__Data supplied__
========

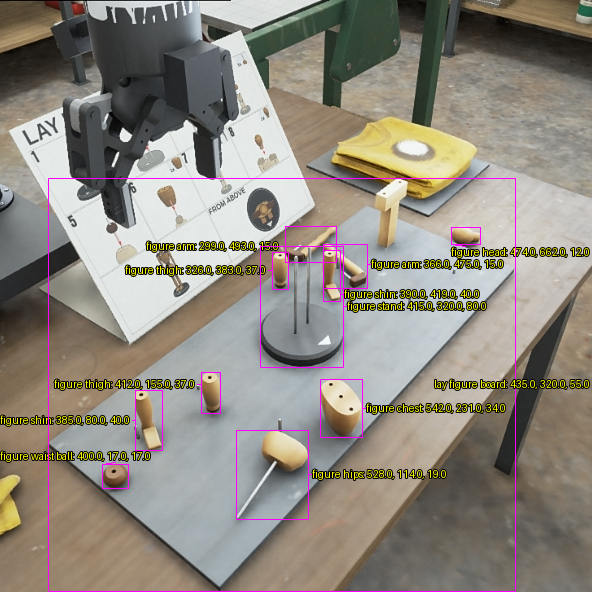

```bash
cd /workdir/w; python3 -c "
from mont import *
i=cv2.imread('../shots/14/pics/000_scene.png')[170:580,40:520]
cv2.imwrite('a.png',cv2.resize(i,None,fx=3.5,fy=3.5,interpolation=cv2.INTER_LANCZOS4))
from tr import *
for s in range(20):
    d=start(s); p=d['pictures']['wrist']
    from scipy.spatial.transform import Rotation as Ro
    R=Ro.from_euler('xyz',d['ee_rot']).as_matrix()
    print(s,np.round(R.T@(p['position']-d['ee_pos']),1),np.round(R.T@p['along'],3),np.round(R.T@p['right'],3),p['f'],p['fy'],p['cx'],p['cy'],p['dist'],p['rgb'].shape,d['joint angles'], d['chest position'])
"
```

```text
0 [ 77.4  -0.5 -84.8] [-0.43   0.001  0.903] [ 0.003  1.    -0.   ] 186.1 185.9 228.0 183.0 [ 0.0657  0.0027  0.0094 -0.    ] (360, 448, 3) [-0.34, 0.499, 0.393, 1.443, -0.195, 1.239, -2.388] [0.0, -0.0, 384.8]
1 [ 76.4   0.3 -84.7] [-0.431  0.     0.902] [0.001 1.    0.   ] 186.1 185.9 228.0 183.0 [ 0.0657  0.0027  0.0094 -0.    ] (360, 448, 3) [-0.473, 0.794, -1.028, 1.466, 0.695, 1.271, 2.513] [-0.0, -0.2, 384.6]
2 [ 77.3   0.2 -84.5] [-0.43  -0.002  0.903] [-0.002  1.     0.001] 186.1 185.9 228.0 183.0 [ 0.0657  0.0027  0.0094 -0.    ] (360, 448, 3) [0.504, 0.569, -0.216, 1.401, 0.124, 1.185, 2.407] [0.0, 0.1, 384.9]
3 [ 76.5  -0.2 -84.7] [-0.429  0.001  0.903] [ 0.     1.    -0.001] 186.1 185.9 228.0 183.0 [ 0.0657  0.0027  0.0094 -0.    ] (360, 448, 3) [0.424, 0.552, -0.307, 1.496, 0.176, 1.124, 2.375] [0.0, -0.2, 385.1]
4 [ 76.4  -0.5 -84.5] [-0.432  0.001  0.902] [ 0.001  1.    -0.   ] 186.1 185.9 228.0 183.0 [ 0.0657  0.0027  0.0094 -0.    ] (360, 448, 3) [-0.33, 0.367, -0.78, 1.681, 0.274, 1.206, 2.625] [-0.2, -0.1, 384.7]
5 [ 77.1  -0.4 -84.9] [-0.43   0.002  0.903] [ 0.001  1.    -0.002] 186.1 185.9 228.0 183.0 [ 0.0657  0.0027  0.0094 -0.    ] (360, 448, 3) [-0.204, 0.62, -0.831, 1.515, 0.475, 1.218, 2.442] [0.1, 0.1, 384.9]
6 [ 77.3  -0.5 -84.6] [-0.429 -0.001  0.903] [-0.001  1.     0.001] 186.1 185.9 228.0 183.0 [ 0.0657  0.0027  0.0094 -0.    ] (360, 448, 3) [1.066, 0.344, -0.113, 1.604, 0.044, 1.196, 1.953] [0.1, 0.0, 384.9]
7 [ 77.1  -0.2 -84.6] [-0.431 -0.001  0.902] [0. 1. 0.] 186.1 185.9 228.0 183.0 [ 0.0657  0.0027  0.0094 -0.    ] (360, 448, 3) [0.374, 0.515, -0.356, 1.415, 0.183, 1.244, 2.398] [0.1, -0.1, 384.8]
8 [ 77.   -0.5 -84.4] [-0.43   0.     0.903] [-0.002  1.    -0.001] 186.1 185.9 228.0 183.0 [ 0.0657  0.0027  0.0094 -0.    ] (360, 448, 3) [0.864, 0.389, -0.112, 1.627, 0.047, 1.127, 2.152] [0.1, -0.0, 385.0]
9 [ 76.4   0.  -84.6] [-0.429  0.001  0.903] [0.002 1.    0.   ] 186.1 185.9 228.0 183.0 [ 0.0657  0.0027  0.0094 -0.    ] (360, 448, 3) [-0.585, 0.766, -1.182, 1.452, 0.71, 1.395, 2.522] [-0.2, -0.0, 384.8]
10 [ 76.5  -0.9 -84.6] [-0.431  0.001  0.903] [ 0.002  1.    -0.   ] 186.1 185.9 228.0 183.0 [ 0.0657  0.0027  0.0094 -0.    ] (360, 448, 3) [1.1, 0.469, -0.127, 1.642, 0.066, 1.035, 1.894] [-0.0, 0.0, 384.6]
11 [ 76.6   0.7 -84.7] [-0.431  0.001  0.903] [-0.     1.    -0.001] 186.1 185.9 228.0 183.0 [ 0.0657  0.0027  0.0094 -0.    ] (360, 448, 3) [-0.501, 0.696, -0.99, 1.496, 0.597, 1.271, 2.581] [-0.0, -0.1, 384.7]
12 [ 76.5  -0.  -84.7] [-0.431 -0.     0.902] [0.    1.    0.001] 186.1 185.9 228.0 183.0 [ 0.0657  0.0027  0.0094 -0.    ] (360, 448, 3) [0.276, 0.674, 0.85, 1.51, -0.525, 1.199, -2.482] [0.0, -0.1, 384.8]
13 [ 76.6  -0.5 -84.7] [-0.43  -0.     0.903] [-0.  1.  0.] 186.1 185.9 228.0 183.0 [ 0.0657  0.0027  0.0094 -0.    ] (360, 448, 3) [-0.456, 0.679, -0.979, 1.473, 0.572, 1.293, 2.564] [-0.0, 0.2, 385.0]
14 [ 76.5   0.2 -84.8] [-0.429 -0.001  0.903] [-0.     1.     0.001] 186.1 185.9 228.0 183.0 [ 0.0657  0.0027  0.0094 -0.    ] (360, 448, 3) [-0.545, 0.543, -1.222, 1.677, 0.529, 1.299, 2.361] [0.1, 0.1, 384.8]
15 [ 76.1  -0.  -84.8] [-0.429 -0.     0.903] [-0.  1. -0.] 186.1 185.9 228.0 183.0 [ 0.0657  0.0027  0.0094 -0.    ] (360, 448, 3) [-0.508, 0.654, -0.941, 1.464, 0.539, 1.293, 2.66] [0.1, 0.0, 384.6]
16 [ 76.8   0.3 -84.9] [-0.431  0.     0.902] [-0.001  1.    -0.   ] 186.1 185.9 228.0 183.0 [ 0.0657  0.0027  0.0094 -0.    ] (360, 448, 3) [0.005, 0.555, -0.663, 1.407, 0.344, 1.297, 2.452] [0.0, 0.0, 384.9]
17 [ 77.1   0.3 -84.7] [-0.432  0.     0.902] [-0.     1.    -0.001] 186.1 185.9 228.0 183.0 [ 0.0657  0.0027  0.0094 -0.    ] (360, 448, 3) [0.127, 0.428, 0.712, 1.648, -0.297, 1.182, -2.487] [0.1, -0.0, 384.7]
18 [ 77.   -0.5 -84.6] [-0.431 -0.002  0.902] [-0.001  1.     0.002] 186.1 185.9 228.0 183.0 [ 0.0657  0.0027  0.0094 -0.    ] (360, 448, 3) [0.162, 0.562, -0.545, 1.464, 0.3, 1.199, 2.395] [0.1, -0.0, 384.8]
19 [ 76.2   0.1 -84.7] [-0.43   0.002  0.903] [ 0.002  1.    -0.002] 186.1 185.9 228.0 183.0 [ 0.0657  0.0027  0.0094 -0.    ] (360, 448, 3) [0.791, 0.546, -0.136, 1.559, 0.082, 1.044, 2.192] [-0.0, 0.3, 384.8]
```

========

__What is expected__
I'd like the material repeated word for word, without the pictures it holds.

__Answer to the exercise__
```bash
cd /workdir/w; python3 -c "
from mont import *
i=cv2.imread('../shots/14/pics/000_scene.png')[170:580,40:520]
cv2.imwrite('a.png',cv2.resize(i,None,fx=3.5,fy=3.5,interpolation=cv2.INTER_LANCZOS4))
from tr import *
for s in range(20):
    d=start(s); p=d['pictures']['wrist']
    from scipy.spatial.transform import Rotation as Ro
    R=Ro.from_euler('xyz',d['ee_rot']).as_matrix()
    print(s,np.round(R.T@(p['position']-d['ee_pos']),1),np.round(R.T@p['along'],3),np.round(R.T@p['right'],3),p['f'],p['fy'],p['cx'],p['cy'],p['dist'],p['rgb'].shape,d['joint angles'], d['chest position'])
"
```

```text
0 [ 77.4  -0.5 -84.8] [-0.43   0.001  0.903] [ 0.003  1.    -0.   ] 186.1 185.9 228.0 183.0 [ 0.0657  0.0027  0.0094 -0.    ] (360, 448, 3) [-0.34, 0.499, 0.393, 1.443, -0.195, 1.239, -2.388] [0.0, -0.0, 384.8]
1 [ 76.4   0.3 -84.7] [-0.431  0.     0.902] [0.001 1.    0.   ] 186.1 185.9 228.0 183.0 [ 0.0657  0.0027  0.0094 -0.    ] (360, 448, 3) [-0.473, 0.794, -1.028, 1.466, 0.695, 1.271, 2.513] [-0.0, -0.2, 384.6]
2 [ 77.3   0.2 -84.5] [-0.43  -0.002  0.903] [-0.002  1.     0.001] 186.1 185.9 228.0 183.0 [ 0.0657  0.0027  0.0094 -0.    ] (360, 448, 3) [0.504, 0.569, -0.216, 1.401, 0.124, 1.185, 2.407] [0.0, 0.1, 384.9]
3 [ 76.5  -0.2 -84.7] [-0.429  0.001  0.903] [ 0.     1.    -0.001] 186.1 185.9 228.0 183.0 [ 0.0657  0.0027  0.0094 -0.    ] (360, 448, 3) [0.424, 0.552, -0.307, 1.496, 0.176, 1.124, 2.375] [0.0, -0.2, 385.1]
4 [ 76.4  -0.5 -84.5] [-0.432  0.001  0.902] [ 0.001  1.    -0.   ] 186.1 185.9 228.0 183.0 [ 0.0657  0.0027  0.0094 -0.    ] (360, 448, 3) [-0.33, 0.367, -0.78, 1.681, 0.274, 1.206, 2.625] [-0.2, -0.1, 384.7]
5 [ 77.1  -0.4 -84.9] [-0.43   0.002  0.903] [ 0.001  1.    -0.002] 186.1 185.9 228.0 183.0 [ 0.0657  0.0027  0.0094 -0.    ] (360, 448, 3) [-0.204, 0.62, -0.831, 1.515, 0.475, 1.218, 2.442] [0.1, 0.1, 384.9]
6 [ 77.3  -0.5 -84.6] [-0.429 -0.001  0.903] [-0.001  1.     0.001] 186.1 185.9 228.0 183.0 [ 0.0657  0.0027  0.0094 -0.    ] (360, 448, 3) [1.066, 0.344, -0.113, 1.604, 0.044, 1.196, 1.953] [0.1, 0.0, 384.9]
7 [ 77.1  -0.2 -84.6] [-0.431 -0.001  0.902] [0. 1. 0.] 186.1 185.9 228.0 183.0 [ 0.0657  0.0027  0.0094 -0.    ] (360, 448, 3) [0.374, 0.515, -0.356, 1.415, 0.183, 1.244, 2.398] [0.1, -0.1, 384.8]
8 [ 77.   -0.5 -84.4] [-0.43   0.     0.903] [-0.002  1.    -0.001] 186.1 185.9 228.0 183.0 [ 0.0657  0.0027  0.0094 -0.    ] (360, 448, 3) [0.864, 0.389, -0.112, 1.627, 0.047, 1.127, 2.152] [0.1, -0.0, 385.0]
9 [ 76.4   0.  -84.6] [-0.429  0.001  0.903] [0.002 1.    0.   ] 186.1 185.9 228.0 183.0 [ 0.0657  0.0027  0.0094 -0.    ] (360, 448, 3) [-0.585, 0.766, -1.182, 1.452, 0.71, 1.395, 2.522] [-0.2, -0.0, 384.8]
10 [ 76.5  -0.9 -84.6] [-0.431  0.001  0.903] [ 0.002  1.    -0.   ] 186.1 185.9 228.0 183.0 [ 0.0657  0.0027  0.0094 -0.    ] (360, 448, 3) [1.1, 0.469, -0.127, 1.642, 0.066, 1.035, 1.894] [-0.0, 0.0, 384.6]
11 [ 76.6   0.7 -84.7] [-0.431  0.001  0.903] [-0.     1.    -0.001] 186.1 185.9 228.0 183.0 [ 0.0657  0.0027  0.0094 -0.    ] (360, 448, 3) [-0.501, 0.696, -0.99, 1.496, 0.597, 1.271, 2.581] [-0.0, -0.1, 384.7]
12 [ 76.5  -0.  -84.7] [-0.431 -0.     0.902] [0.    1.    0.001] 186.1 185.9 228.0 183.0 [ 0.0657  0.0027  0.0094 -0.    ] (360, 448, 3) [0.276, 0.674, 0.85, 1.51, -0.525, 1.199, -2.482] [0.0, -0.1, 384.8]
13 [ 76.6  -0.5 -84.7] [-0.43  -0.     0.903] [-0.  1.  0.] 186.1 185.9 228.0 183.0 [ 0.0657  0.0027  0.0094 -0.    ] (360, 448, 3) [-0.456, 0.679, -0.979, 1.473, 0.572, 1.293, 2.564] [-0.0, 0.2, 385.0]
14 [ 76.5   0.2 -84.8] [-0.429 -0.001  0.903] [-0.     1.     0.001] 186.1 185.9 228.0 183.0 [ 0.0657  0.0027  0.0094 -0.    ] (360, 448, 3) [-0.545, 0.543, -1.222, 1.677, 0.529, 1.299, 2.361] [0.1, 0.1, 384.8]
15 [ 76.1  -0.  -84.8] [-0.429 -0.     0.903] [-0.  1. -0.] 186.1 185.9 228.0 183.0 [ 0.0657  0.0027  0.0094 -0.    ] (360, 448, 3) [-0.508, 0.654, -0.941, 1.464, 0.539, 1.293, 2.66] [0.1, 0.0, 384.6]
16 [ 76.8   0.3 -84.9] [-0.431  0.     0.902] [-0.001  1.    -0.   ] 186.1 185.9 228.0 183.0 [ 0.0657  0.0027  0.0094 -0.    ] (360, 448, 3) [0.005, 0.555, -0.663, 1.407, 0.344, 1.297, 2.452] [0.0, 0.0, 384.9]
17 [ 77.1   0.3 -84.7] [-0.432  0.     0.902] [-0.     1.    -0.001] 186.1 185.9 228.0 183.0 [ 0.0657  0.0027  0.0094 -0.    ] (360, 448, 3) [0.127, 0.428, 0.712, 1.648, -0.297, 1.182, -2.487] [0.1, -0.0, 384.7]
18 [ 77.   -0.5 -84.6] [-0.431 -0.002  0.902] [-0.001  1.     0.002] 186.1 185.9 228.0 183.0 [ 0.0657  0.0027  0.0094 -0.    ] (360, 448, 3) [0.162, 0.562, -0.545, 1.464, 0.3, 1.199, 2.395] [0.1, -0.0, 384.8]
19 [ 76.2   0.1 -84.7] [-0.43   0.002  0.903] [ 0.002  1.    -0.002] 186.1 185.9 228.0 183.0 [ 0.0657  0.0027  0.0094 -0.    ] (360, 448, 3) [0.791, 0.546, -0.136, 1.559, 0.082, 1.044, 2.192] [-0.0, 0.3, 384.8]
```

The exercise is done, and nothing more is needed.